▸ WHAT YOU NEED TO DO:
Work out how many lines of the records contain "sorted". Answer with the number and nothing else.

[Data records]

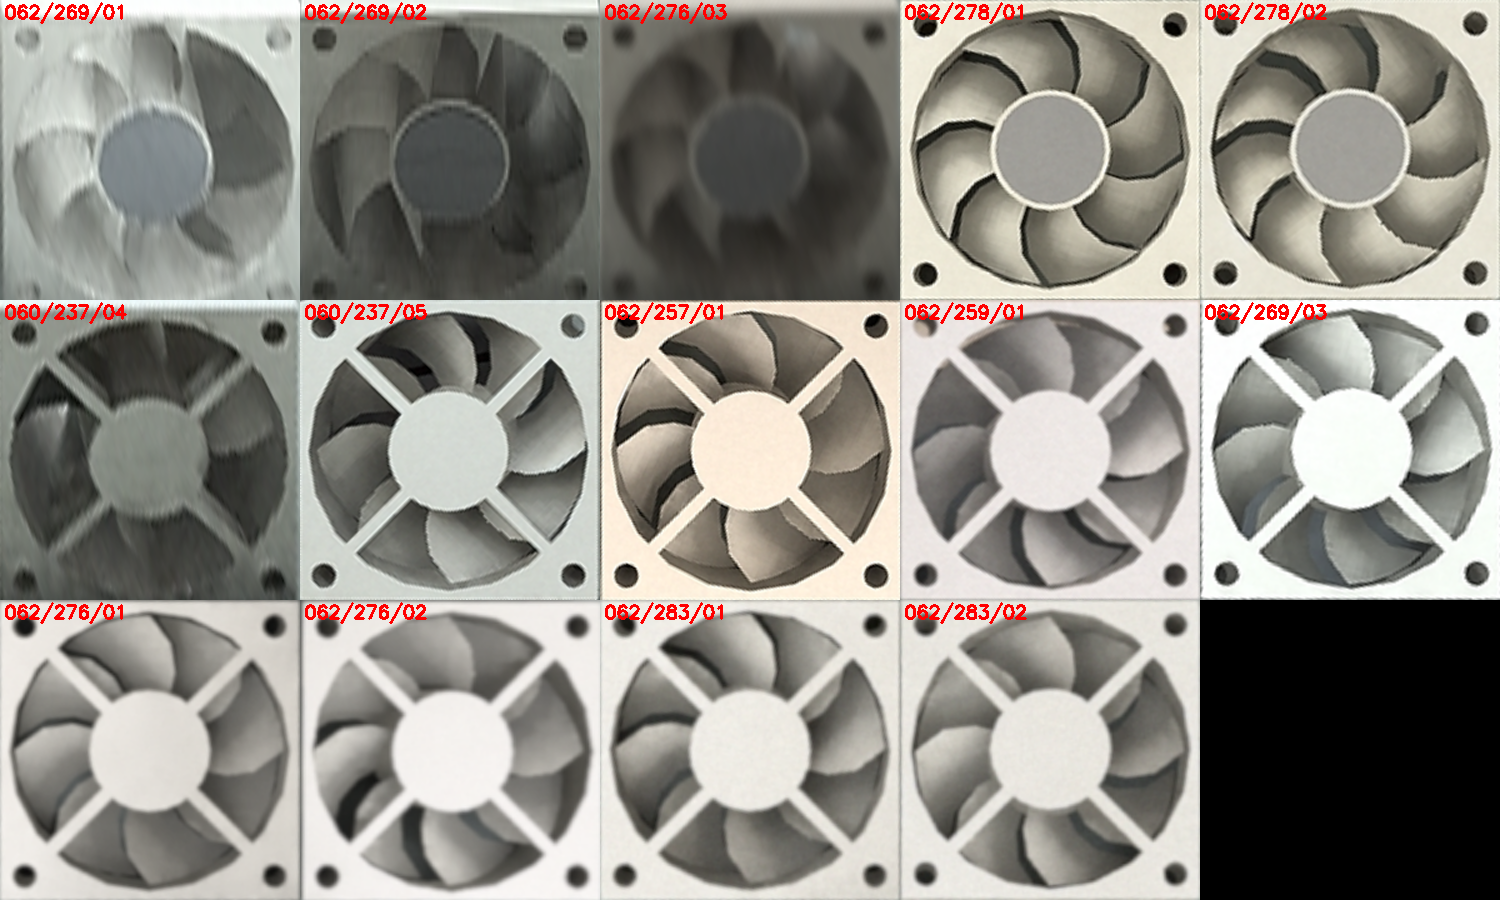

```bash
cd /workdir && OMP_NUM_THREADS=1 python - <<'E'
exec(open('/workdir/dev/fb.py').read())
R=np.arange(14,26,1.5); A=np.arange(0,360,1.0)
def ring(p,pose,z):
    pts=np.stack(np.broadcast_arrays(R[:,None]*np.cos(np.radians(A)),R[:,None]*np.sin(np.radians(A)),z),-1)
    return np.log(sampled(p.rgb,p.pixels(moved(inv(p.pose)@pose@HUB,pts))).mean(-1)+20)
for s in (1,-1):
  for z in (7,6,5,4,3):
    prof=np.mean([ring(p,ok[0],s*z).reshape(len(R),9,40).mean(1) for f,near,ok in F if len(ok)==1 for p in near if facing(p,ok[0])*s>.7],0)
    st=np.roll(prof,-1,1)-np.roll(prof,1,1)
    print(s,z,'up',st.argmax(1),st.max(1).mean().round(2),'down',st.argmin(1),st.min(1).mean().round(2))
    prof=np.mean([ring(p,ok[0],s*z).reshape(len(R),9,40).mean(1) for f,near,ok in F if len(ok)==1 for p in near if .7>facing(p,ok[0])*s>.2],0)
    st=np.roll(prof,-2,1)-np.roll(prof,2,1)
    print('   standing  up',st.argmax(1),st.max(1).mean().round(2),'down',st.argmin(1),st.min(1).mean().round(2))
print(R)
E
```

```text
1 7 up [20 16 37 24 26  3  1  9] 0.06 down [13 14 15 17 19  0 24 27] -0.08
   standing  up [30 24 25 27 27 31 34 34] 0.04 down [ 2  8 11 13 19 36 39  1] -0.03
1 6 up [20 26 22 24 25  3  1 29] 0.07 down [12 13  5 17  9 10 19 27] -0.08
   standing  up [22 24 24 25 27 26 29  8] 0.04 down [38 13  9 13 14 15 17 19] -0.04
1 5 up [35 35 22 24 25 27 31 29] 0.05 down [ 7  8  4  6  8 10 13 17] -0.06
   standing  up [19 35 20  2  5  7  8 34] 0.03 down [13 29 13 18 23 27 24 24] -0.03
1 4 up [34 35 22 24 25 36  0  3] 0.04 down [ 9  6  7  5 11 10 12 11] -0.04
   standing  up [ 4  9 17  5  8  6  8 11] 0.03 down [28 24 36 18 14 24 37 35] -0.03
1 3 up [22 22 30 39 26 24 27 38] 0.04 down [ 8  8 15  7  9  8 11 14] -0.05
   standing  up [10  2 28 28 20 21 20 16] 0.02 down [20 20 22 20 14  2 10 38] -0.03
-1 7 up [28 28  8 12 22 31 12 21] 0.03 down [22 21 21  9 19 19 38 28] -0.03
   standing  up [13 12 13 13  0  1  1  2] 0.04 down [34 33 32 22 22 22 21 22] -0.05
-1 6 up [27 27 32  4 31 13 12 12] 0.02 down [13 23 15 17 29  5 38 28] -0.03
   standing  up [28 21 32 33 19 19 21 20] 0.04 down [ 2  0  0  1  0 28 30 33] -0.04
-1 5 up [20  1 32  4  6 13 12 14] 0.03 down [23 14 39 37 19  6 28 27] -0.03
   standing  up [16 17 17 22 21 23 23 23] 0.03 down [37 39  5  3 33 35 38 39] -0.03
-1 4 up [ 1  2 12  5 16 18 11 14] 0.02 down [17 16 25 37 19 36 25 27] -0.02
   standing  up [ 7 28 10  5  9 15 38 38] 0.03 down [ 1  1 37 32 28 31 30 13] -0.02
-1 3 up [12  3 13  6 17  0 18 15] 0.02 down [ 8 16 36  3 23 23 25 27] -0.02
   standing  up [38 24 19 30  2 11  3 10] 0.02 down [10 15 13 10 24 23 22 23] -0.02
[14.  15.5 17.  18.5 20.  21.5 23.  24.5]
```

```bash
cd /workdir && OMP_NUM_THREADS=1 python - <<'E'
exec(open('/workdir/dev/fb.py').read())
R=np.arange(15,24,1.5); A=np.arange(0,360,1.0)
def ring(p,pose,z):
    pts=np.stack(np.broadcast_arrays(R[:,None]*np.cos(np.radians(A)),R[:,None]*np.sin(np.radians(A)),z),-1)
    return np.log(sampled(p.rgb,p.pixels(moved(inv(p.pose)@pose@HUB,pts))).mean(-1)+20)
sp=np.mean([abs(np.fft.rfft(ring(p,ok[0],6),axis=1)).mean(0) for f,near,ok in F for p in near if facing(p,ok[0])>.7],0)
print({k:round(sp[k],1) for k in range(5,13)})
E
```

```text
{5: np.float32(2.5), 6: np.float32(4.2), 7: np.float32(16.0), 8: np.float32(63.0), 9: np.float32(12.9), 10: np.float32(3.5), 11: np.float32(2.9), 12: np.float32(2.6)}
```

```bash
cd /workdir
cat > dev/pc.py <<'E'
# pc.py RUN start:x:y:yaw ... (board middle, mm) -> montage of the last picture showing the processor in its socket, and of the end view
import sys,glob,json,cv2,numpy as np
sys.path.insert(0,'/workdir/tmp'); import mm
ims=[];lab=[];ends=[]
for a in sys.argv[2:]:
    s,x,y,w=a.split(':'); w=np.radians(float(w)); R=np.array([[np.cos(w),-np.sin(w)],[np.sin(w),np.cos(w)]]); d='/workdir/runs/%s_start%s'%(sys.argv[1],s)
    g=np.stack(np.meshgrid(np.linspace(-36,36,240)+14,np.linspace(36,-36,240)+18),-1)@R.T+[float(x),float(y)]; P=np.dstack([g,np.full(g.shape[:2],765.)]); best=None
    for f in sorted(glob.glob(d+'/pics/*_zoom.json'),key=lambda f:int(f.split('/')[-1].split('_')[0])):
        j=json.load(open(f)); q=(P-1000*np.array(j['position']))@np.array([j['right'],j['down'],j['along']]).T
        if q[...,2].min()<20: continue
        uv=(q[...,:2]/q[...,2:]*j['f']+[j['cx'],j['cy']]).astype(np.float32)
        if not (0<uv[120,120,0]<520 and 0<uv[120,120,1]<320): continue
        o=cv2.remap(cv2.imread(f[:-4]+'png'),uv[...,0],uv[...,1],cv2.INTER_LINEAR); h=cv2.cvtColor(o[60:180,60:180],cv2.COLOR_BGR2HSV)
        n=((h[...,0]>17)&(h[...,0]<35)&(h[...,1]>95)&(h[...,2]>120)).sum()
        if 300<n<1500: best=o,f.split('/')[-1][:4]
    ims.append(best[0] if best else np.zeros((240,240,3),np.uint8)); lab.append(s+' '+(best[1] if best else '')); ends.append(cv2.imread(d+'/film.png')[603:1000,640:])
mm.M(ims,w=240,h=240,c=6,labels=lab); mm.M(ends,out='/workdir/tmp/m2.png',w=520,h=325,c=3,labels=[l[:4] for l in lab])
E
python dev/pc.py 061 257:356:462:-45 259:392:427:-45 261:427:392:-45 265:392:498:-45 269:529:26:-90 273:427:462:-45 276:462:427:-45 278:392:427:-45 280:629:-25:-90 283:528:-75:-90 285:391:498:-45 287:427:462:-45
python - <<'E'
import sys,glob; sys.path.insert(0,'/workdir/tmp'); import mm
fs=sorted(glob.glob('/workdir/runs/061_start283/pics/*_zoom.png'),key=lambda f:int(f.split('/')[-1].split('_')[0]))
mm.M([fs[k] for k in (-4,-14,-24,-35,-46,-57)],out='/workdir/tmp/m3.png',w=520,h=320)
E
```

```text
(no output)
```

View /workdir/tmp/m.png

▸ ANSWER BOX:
2